There is much news today about two human embryonic stem cell trials that were launched on Tuesday at UC Los Angeles. That brings to three the number of ongoing human clinical trials of the cells. (The Stanford School of Medicine is a participating site in the first trial - one run by Geron, Corp to test the safety of hESC-derived cells in patients with spinal cord injury - although we haven't yet treated a patient.) Nature sums up the two new trials in this blog post today:
Now, the second and third hESC trials have been launched.
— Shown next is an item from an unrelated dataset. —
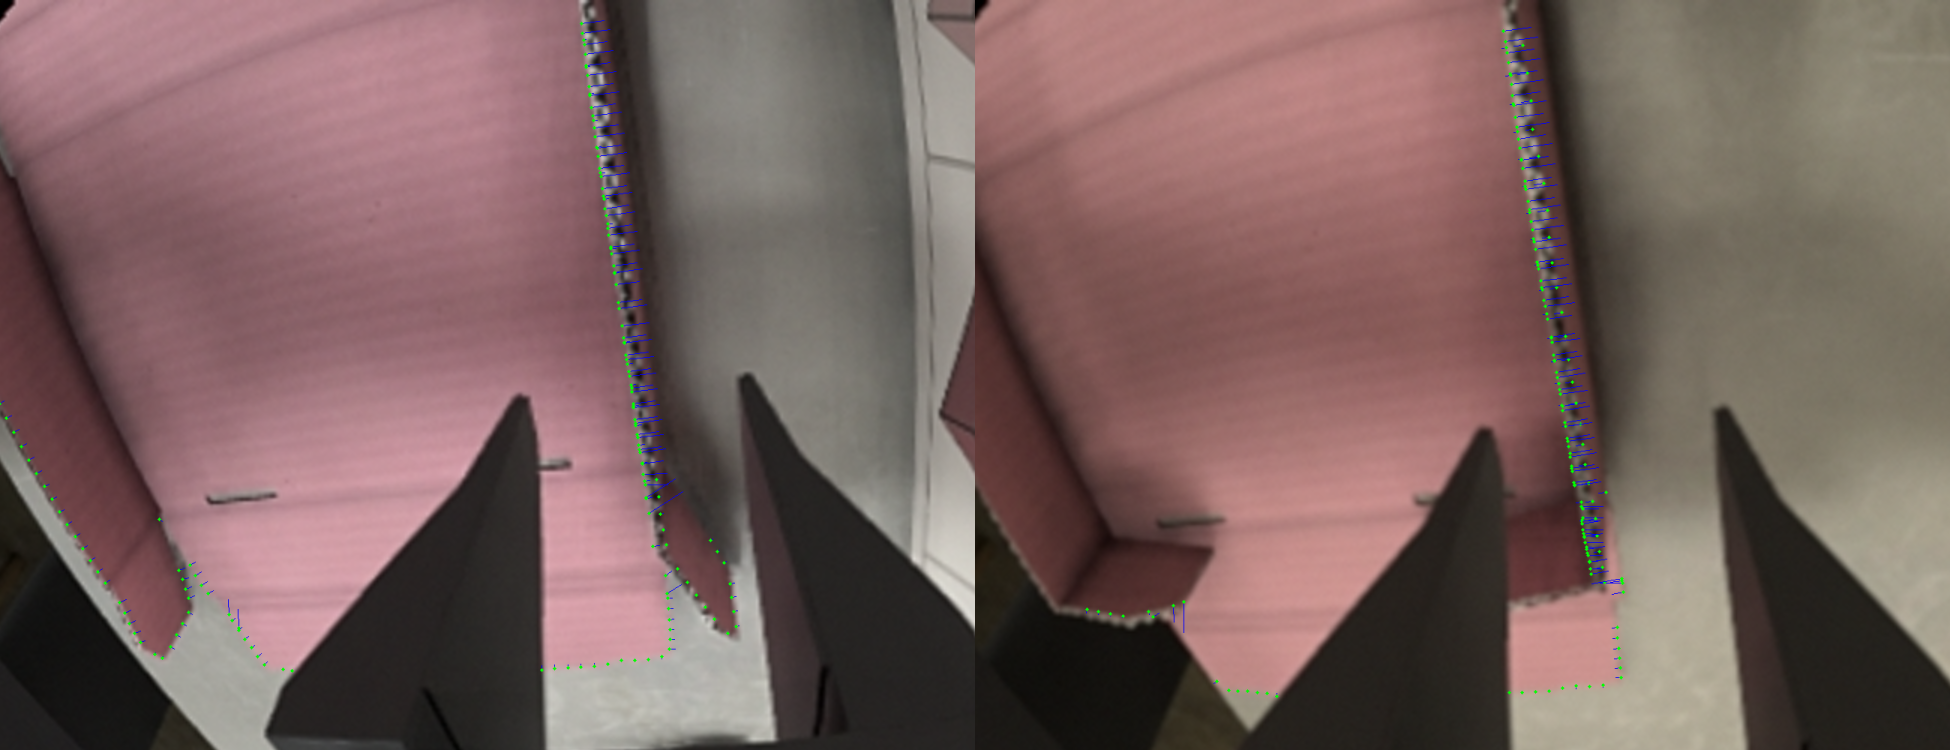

On July 12, in an operating room at the University of California, Los Angeles, the first subject in each of the trials -- one for a rare form of blindness that usually begins in childhood, the other for a common cause of blindness in the elderly -- was treated with retinal pigment epithelial (RPE) cells derived from hESCs. [...] One of the conditions being treated, Stargardt’s Macular Dystrophy, it is a degenerative disease of the retina that affects roughly 1 in 10,000 US youngsters. The other, a closely related cause of blindness, Age-related Macular Degeneration (AMD), affects millions of Americans. (The trial therapy is attacking "dry" AMD, which account for about 90% of all AMD.)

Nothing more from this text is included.